04240, Almería (España)

Primera edición: junio 2024

Composición: Entre Libros Editorial

ISBN: 978-84-19660-44-2

PORQUE HE

Pecado

Parte II

NOELIA MEDINA

A mis padres, que viven asustados pensando que cualquier día me meterán presa por alguno de mis libros y aun así siempre me animan a escribirlos y darles voz a mis pensamientos.

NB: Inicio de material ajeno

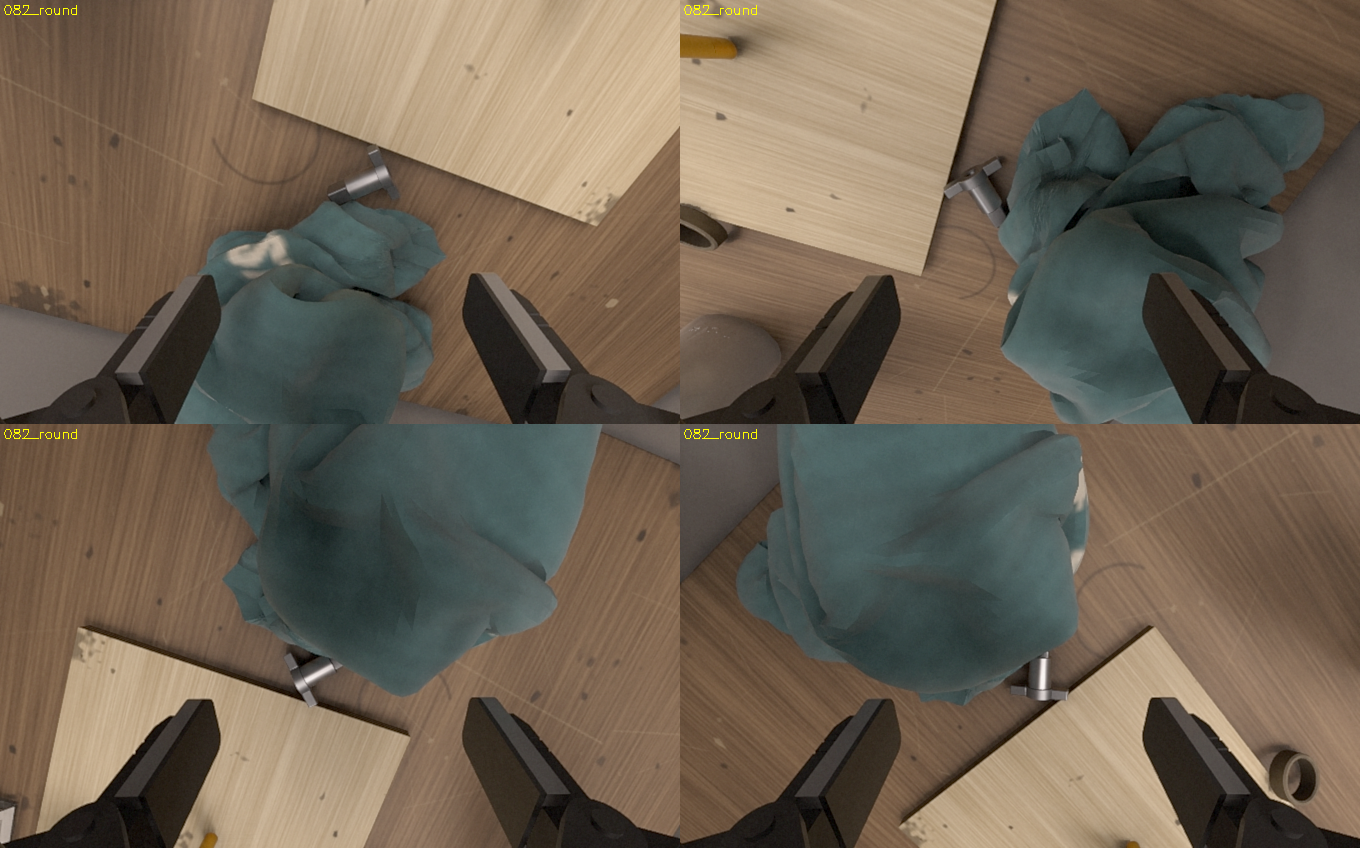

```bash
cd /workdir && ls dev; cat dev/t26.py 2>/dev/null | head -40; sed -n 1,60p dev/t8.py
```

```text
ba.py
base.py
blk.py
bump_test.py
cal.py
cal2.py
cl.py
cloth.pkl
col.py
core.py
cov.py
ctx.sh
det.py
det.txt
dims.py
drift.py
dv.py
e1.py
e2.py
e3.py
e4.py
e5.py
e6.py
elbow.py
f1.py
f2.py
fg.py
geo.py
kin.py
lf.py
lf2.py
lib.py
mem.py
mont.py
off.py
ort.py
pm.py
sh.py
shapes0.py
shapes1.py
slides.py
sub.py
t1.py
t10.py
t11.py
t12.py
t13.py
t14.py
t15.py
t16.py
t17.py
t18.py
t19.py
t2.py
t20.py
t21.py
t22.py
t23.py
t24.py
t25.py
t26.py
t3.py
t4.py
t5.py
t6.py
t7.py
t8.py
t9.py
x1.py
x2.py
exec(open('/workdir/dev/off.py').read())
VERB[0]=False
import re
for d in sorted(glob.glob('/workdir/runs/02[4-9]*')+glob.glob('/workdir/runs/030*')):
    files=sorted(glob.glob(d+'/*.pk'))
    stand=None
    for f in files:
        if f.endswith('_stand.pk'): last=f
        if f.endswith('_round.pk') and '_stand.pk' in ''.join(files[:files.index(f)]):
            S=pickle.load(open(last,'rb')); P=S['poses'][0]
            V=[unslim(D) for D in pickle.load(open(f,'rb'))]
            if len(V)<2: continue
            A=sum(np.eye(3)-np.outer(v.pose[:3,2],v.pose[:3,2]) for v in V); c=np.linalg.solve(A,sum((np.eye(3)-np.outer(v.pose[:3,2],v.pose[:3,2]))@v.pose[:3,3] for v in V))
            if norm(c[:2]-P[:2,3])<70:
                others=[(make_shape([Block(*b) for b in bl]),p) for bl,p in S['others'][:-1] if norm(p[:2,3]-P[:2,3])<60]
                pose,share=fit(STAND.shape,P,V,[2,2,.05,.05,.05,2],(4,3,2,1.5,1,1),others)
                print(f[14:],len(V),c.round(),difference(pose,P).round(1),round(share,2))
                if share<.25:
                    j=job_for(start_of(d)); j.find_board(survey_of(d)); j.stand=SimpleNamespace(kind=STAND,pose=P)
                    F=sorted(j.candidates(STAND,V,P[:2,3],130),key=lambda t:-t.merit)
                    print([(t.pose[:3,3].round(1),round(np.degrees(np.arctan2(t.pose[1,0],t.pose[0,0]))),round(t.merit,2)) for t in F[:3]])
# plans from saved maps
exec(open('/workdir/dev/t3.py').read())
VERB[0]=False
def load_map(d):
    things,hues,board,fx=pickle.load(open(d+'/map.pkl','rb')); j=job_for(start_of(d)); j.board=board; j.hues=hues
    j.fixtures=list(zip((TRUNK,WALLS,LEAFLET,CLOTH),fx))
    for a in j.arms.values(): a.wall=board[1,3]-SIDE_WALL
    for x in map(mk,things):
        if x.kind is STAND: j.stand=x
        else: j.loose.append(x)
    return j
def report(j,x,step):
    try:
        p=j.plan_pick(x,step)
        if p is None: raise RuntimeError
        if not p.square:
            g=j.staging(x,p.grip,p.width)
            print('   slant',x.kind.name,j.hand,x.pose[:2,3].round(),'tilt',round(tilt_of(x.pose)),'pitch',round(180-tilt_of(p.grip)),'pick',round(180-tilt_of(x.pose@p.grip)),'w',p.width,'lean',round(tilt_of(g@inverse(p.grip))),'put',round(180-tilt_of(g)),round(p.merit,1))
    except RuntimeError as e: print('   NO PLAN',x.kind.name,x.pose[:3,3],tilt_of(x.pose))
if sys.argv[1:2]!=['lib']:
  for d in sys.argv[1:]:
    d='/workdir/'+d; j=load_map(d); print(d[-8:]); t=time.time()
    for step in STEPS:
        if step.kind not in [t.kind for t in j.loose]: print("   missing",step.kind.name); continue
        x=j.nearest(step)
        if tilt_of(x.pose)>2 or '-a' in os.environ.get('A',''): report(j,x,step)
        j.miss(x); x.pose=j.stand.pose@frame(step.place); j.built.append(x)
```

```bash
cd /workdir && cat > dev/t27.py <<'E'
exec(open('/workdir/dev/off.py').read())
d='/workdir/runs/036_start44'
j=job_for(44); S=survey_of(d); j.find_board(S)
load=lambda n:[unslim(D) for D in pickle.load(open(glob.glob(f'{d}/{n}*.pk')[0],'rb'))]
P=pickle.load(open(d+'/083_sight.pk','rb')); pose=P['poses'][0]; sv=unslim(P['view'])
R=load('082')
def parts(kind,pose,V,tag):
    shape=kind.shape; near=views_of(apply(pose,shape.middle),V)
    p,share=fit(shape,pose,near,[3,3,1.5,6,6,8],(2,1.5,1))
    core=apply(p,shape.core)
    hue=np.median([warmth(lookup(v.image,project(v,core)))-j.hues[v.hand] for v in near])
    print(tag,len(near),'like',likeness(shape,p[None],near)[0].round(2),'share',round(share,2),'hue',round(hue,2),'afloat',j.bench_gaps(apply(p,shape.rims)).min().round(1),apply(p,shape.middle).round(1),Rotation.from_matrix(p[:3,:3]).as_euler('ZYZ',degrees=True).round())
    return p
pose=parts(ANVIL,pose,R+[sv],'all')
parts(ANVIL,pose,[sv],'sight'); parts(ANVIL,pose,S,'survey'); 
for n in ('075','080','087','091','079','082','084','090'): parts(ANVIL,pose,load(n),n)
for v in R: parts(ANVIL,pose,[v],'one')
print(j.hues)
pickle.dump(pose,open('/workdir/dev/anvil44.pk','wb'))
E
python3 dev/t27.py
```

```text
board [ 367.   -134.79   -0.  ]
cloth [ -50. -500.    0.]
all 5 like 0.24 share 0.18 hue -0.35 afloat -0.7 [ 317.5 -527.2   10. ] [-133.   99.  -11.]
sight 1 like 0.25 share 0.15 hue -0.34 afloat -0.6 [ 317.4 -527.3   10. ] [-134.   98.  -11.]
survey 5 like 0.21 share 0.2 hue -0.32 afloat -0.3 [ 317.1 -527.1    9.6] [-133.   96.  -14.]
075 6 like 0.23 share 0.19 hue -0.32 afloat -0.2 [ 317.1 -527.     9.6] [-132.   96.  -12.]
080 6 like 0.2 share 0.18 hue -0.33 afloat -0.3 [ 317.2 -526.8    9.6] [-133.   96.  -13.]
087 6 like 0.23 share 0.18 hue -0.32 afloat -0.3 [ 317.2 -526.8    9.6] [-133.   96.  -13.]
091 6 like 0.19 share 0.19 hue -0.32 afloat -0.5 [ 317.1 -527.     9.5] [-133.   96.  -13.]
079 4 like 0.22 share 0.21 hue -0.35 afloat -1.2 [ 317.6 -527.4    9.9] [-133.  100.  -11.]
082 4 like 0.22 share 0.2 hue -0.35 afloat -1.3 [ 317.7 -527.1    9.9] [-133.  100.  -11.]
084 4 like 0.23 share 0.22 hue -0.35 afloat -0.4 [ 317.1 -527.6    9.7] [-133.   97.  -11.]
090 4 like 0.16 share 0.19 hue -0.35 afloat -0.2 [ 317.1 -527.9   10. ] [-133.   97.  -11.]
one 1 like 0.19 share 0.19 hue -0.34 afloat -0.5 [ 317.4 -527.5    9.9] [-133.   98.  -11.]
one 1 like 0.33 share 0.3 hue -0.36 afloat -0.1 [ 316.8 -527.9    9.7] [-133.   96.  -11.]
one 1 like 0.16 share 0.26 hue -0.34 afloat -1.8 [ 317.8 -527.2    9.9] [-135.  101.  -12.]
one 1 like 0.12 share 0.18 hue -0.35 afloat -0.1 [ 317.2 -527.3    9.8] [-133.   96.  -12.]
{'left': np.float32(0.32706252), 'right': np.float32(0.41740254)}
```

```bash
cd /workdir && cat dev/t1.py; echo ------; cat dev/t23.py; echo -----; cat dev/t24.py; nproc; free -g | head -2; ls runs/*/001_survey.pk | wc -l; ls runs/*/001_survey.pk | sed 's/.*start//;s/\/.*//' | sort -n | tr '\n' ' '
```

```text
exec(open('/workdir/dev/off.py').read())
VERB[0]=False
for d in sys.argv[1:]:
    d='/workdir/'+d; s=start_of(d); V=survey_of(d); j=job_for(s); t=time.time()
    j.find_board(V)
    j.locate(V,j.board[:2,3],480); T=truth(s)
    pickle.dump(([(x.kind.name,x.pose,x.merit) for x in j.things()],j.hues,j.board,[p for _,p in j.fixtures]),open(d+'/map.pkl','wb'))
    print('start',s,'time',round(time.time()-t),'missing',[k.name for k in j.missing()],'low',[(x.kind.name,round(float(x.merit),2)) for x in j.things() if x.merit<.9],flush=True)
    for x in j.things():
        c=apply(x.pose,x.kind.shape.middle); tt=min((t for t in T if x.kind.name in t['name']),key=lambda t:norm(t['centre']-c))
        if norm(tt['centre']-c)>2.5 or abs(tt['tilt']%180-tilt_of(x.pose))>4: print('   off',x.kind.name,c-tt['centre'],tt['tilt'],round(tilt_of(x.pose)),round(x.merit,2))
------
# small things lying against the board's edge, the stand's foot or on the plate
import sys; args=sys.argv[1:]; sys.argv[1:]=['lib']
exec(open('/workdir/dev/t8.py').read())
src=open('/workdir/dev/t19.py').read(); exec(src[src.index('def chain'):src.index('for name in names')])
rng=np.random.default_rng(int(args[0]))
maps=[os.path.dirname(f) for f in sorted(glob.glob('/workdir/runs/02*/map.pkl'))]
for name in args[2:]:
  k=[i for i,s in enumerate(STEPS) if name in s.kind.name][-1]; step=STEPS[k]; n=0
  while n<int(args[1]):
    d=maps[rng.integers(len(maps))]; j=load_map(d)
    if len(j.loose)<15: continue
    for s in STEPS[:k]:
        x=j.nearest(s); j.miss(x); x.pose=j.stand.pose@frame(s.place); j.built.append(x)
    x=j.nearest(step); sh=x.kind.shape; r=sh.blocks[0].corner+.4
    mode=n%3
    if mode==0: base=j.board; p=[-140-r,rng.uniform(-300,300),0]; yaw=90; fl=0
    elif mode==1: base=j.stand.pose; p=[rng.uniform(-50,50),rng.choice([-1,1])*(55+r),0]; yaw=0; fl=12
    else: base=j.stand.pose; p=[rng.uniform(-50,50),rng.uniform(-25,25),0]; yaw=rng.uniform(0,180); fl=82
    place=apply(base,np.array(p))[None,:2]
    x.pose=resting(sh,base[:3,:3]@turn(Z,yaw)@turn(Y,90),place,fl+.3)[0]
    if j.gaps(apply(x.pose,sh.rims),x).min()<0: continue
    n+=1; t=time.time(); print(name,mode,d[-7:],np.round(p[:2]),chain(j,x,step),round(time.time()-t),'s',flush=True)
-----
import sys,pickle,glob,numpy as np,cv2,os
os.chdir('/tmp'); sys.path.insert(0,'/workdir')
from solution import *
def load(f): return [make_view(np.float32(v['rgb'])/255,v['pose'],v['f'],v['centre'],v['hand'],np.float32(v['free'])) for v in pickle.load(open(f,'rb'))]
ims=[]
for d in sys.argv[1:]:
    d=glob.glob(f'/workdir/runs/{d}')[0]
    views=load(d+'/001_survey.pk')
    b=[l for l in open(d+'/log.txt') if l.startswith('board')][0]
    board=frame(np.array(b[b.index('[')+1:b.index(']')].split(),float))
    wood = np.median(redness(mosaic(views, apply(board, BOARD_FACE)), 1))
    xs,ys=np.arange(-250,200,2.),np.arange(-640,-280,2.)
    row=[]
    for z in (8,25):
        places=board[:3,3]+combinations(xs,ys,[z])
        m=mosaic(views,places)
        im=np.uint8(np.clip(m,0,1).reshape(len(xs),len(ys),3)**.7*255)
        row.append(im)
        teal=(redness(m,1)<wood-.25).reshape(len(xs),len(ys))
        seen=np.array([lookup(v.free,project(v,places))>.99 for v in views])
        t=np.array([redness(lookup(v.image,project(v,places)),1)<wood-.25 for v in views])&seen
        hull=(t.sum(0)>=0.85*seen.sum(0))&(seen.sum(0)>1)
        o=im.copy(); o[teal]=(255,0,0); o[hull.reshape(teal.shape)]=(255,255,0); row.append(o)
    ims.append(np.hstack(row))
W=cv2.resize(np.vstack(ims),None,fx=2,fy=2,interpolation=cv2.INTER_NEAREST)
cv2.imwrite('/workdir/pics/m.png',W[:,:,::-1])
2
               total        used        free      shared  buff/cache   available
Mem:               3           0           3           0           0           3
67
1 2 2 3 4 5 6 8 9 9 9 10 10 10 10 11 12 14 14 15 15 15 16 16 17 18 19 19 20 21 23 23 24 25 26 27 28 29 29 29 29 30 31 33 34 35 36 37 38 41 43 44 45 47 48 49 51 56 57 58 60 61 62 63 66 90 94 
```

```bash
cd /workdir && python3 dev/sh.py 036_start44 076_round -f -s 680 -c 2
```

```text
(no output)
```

Que el cielo exista, aunque nuestro lugar sea el infierno.

Jorge Luis Borges

Índice

1

2

3

4

5

6

7

8

9

10

11

12

13

14

15

16

17

18

19

20

Epílogo

Agradecimientos

Nota de la autora

Biografía de la autora

Gracias por leer este libro

1

La verdad es tan poderosa como un animal salvaje

e, igual que este, no puede permanecer enjaulada.

Verónica Roth

Catrina buscó los ojos de Adrián.

Hacerlo fue un gesto instintivo, casi necesitado, aunque no por el motivo que debería. En realidad, la primera preocupación que tendría que haber ocupado su cabeza al sentirse descubierta era la de ser desprendida de su libertad o, en su defecto, la del peligro. Porque cada rincón de aquel oscuro y siniestro sótano desprendía amenaza y parecía gritarle que, de poder hacerlo, huyera. Pero no podría huir. Era algo que supo desde el momento en el que el cura la había llevado hasta allí bajo amenaza. Supo también, por los músculos contenidos de Adrián, que la habría arrastrado de haber tenido oportunidad y de haber carecido de un hábito, una sotana y la falsa imagen que mantener.

¿Lo peor? Que a pesar de todo lo que había ocurrido allí abajo, no había sentido el peligro, el real, hasta que había aparecido por sorpresa aquel tipo de las trenzas rubias que vestía de traje, hablaba con seguridad y traía a Telma sujetada del brazo y atemorizada. Su mierda había saltado por los aires y le había salpicado a su compañera en toda la cara. Hasta la aparición de terceros, solo experimentó impaciencia por saber qué pasaría después. Y excitación, maldita sea. No quería sentirla, no en una situación semejante, pero ella no mandaba en su mente cuando de azotes, dolor y perversión se trataba. Eso lo había comprendido hacía mucho tiempo.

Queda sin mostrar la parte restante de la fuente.